Man, these weren't your typical ag salesmen. John 'Don't Tell Me My Tractor Is' Rusten from P2P Ag Services in northern Minnesota and Brad 'Never Met a Microbe He Didn't Like' Naplin, both diving deep into the microbial mission.
These guys weren't just selling products - they were building the future of farming, one field at a time.
It was like finding my tribe - a bunch of ag revolutionaries who saw the same future I did, just with better barbecue sauce.
So here we are, planning next year's shift from testing to tweaking. The proof is in the yield monitors, and we're done asking "if" this works. Now, we're hunting for that sweet spot - that perfect balance where less truly becomes more.
And folks, that's just the beginning.
Imagine a future where we don't need fungicides because an army of microbes is doing what nature intended - keeping plants healthy from the dirt up.
It's not science fiction; it's just science waiting for us to catch up.
You want to know the craziest part of this whole story?
That persistent sales rep I kept ghosting?
Dan Leffelman has become one of my closest friends. We've got a Snapchat streak pushing 300 days - who saw that coming?
From "Delete. Ignore. Repeat" to daily snaps of life on the farm, sharing wins and losses, jokes and dreams.
Here I am, a guy who spent decades chasing dollars and coming up empty, now standing on the front lines of an agricultural revolution with a tribe I never expected to find. All because one beautiful bastard decided to become my first subscriber instead of just another voice in my voicemail.

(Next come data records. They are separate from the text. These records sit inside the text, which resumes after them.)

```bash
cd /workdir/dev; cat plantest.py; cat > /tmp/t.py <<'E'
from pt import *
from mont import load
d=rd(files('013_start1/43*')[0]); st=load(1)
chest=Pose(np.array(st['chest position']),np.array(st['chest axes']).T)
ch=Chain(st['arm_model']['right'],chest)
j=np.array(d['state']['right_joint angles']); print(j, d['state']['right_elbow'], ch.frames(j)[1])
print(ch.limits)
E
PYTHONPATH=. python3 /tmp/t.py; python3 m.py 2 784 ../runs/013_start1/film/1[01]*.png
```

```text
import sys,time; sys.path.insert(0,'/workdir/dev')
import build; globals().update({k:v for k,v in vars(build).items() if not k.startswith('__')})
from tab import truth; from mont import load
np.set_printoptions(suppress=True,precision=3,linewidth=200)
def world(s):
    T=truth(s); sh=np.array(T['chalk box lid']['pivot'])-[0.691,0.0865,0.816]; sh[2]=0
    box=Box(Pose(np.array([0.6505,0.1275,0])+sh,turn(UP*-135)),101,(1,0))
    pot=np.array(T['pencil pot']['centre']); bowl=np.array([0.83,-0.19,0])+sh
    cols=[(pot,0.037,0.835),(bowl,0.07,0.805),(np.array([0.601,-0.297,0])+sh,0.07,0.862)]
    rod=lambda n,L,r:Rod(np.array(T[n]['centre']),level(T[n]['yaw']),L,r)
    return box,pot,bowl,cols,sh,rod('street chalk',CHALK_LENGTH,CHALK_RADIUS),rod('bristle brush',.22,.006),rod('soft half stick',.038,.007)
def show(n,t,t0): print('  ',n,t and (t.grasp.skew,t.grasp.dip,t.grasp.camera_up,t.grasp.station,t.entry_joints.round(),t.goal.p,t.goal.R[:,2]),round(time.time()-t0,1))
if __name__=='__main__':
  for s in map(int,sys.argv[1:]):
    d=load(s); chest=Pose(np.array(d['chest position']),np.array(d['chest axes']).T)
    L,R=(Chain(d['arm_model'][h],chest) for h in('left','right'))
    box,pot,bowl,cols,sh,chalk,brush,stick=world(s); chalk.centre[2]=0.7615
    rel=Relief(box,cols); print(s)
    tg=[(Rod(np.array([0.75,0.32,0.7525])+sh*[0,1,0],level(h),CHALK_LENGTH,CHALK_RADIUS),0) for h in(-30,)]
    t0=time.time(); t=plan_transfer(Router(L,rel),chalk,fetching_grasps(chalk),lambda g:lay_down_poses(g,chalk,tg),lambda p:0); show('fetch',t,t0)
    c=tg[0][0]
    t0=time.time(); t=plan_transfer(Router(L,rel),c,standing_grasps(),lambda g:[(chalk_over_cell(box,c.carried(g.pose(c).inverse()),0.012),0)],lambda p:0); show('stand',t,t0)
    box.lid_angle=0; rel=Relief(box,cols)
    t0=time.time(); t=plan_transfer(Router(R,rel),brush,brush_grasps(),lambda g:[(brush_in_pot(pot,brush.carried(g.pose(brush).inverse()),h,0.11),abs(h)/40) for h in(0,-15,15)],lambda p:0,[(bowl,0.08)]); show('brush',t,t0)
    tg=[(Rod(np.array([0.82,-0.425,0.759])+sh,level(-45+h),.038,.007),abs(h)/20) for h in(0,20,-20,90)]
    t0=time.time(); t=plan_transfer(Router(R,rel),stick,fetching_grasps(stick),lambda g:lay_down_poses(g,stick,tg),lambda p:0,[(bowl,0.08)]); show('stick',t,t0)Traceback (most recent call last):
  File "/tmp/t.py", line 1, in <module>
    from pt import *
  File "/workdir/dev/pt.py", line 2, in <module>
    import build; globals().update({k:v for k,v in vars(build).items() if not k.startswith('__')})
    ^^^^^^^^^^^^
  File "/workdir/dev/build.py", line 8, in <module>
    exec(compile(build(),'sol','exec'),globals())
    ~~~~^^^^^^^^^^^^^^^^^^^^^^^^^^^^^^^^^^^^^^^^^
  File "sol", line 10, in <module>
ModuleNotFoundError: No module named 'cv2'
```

Sometimes the best sales pitch isn't a pitch at all - it's just someone who gives enough of a damn to stick around, to read your story, to see you as more than a potential commission.
Dan didn't just sell me on Source; he showed me a different way to be in agriculture. A way that puts relationships before transactions, purpose before profit.
These days, when my phone rings and I see Dan's name, I don't hit delete. I answer with a grin, usually with, "What's up, you beautiful bastard?"
From ghost to friend.
From skeptic to believer.
From chasing dollars to building something that matters.
Not bad for a story that started with me ghosting a sales rep, huh?
Delete. Ignore. Repeat?
No.
These days, it's more like Connect. Grow. Thrive.
Thanks for reading, and I hope you all have a happy Thanksgiving!
Bye for now. 🌱
Somebody's cutting onions in here 😭 I can't snap you looking like this 💘
This is fantastic writing. Hamish Mac doesn't stand a chance against your AG on substack quest. I believe you will be the farmer that makes it happen!